I’m very philosophical. I have actually spent a lot of time wondering why I’m a musician and what it means. They say, find what you love, then do it, get really good and you’ll be happy. I’ve always believed that’s the only way to go. There’s another school of thought I found recently and it makes sense too. They say, do what you’re really good at, learn to love it and you’ll be happy. Not too long ago I had to wrestle with the deep question of - what does music mean to me? It might have been that I went through a period of time where I wondered if I cared about music at all. Coming out of that I was able to fill that tank up with love and care again. It’s purer now, and kind of simple. I really love playing my piano music for people.

 
-  What are your musical goals in the future?
 
         I’m about to turn 60. While it’s almost like being a kid launching a brand new career, to be arriving at this solo piano dream, I am thinking about legacy.
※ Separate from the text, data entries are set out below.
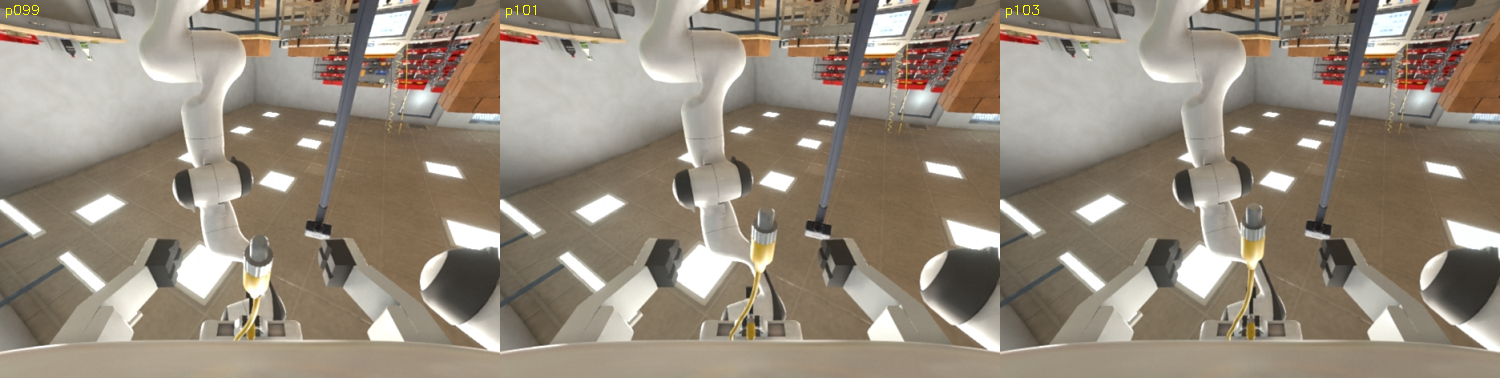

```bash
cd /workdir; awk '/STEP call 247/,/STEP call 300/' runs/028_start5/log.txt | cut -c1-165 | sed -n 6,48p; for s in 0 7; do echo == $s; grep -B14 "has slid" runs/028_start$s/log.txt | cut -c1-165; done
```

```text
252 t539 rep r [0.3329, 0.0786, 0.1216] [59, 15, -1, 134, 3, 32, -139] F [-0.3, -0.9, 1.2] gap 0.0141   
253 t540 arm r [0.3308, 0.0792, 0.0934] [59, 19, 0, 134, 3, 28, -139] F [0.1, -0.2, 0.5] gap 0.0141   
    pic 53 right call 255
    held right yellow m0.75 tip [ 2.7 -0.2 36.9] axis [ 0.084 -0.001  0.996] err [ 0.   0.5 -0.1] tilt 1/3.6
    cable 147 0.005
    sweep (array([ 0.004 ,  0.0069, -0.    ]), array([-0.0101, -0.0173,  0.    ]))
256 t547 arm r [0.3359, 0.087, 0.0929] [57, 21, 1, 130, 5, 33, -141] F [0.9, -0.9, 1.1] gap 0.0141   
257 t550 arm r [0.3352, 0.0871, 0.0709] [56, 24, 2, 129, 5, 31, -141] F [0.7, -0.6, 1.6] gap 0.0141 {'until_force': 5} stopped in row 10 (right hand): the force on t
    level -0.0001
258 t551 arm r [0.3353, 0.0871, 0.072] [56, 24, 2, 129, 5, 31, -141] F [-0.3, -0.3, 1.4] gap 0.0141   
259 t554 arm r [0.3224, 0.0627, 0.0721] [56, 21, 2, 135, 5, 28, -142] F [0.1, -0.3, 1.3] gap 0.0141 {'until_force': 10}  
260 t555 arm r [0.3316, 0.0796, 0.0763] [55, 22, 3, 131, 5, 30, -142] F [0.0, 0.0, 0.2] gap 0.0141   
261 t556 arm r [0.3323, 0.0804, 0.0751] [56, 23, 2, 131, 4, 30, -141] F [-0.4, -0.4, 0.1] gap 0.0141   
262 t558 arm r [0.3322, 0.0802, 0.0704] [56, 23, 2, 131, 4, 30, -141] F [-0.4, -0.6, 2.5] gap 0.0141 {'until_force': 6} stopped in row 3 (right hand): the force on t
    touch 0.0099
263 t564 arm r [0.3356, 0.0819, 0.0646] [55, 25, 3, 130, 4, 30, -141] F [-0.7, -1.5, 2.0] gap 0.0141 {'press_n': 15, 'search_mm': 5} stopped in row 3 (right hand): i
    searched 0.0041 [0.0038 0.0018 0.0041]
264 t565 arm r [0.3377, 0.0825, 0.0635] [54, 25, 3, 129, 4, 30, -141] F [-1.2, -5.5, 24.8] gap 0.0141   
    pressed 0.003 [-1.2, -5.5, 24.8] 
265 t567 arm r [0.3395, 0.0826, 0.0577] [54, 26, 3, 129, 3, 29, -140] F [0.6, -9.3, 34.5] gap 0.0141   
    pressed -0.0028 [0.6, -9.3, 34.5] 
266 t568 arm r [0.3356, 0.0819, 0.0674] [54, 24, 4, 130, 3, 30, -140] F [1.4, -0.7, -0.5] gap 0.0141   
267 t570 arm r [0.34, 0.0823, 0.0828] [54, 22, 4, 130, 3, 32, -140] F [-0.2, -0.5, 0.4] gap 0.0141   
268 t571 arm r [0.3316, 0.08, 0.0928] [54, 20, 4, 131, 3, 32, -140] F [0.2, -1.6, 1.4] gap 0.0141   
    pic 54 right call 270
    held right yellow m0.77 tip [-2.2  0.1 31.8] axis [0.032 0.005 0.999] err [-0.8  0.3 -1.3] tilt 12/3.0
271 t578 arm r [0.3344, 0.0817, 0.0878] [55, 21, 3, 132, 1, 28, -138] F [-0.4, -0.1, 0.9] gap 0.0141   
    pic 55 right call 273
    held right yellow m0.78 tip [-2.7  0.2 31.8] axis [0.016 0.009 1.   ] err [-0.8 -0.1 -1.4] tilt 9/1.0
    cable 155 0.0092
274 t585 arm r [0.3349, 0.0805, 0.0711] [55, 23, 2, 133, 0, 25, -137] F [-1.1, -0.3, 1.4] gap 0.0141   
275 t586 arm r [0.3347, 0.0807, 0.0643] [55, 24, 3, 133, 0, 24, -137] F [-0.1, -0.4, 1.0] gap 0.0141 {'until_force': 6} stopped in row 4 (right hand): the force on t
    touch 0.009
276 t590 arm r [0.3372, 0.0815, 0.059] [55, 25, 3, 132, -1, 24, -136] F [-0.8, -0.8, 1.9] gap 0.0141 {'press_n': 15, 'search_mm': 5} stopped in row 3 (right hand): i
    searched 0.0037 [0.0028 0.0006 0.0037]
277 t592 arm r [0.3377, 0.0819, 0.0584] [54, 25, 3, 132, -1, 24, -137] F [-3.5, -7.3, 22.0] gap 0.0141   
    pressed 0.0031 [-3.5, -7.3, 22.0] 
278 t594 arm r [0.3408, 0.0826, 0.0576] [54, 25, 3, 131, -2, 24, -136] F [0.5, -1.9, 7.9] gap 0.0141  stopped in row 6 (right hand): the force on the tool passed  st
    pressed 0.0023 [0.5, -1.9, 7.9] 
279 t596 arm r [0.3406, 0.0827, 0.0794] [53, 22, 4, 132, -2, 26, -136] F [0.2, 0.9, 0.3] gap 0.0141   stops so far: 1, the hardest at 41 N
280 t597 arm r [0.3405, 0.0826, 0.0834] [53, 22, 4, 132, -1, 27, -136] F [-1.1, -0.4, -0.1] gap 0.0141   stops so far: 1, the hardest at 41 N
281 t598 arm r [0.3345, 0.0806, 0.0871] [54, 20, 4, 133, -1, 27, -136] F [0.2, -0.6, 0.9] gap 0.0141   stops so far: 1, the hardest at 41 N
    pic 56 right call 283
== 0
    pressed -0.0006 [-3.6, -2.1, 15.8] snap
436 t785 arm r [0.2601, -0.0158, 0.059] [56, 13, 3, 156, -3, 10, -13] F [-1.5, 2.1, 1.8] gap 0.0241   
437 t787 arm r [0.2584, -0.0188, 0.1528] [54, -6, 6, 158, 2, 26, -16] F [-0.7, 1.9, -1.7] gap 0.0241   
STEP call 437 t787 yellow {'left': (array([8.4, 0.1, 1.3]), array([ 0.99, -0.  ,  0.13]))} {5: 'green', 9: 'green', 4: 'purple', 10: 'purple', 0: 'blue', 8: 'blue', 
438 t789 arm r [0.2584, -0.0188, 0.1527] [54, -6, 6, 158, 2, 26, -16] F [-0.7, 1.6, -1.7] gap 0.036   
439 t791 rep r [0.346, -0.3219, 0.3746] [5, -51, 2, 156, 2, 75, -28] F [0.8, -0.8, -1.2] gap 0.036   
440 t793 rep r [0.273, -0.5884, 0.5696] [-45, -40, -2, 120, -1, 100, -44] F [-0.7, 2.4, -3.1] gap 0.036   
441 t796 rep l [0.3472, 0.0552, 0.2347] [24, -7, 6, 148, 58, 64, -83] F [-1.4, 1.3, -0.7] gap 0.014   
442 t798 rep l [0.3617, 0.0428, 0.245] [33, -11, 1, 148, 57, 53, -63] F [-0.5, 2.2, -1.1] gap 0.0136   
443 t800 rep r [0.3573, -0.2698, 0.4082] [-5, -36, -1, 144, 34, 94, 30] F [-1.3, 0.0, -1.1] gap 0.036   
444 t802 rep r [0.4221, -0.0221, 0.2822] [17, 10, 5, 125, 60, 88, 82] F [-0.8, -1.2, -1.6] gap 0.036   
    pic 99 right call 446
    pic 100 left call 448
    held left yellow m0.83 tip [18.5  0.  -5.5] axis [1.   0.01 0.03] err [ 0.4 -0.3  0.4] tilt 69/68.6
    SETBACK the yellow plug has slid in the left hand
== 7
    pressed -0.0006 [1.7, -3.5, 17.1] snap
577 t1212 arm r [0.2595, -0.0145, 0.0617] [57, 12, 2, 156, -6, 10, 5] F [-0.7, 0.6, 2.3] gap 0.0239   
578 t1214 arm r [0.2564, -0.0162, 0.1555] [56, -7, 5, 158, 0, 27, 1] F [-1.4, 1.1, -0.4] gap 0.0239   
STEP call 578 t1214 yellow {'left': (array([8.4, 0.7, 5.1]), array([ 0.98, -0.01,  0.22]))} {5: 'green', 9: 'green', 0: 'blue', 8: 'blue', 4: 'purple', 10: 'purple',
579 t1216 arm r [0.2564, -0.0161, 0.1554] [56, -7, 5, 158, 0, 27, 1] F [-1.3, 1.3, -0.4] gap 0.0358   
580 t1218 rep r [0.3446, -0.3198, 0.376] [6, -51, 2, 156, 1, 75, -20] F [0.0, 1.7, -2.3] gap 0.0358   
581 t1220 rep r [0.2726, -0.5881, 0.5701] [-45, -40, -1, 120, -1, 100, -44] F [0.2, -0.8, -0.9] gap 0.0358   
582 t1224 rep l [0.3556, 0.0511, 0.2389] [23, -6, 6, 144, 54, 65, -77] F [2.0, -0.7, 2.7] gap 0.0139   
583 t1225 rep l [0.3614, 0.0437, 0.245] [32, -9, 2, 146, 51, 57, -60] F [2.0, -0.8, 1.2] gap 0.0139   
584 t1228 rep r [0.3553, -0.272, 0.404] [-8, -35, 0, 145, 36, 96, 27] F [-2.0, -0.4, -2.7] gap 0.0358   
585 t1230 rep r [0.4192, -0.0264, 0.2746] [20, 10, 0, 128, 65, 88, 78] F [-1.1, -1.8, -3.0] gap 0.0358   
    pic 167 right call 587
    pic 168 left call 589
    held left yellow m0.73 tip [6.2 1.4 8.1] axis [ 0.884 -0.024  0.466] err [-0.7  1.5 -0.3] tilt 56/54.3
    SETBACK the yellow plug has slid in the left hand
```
What am I going to have to show for after focusing my entire life on piano and music? This album Gratitude is the first at this level of refinement to come from my heart, brain and hands. While that’s great, and I have many other recordings of originals and arrangements that are mine, I want to have many more years and albums of my music to share with others, and leave the world. I don’t have children, but it would be cool to have nieces and nephews, and their kids, and my friends kids, and on down the line, be able to hear yet a different person’s take on piano music and hopefully be touched.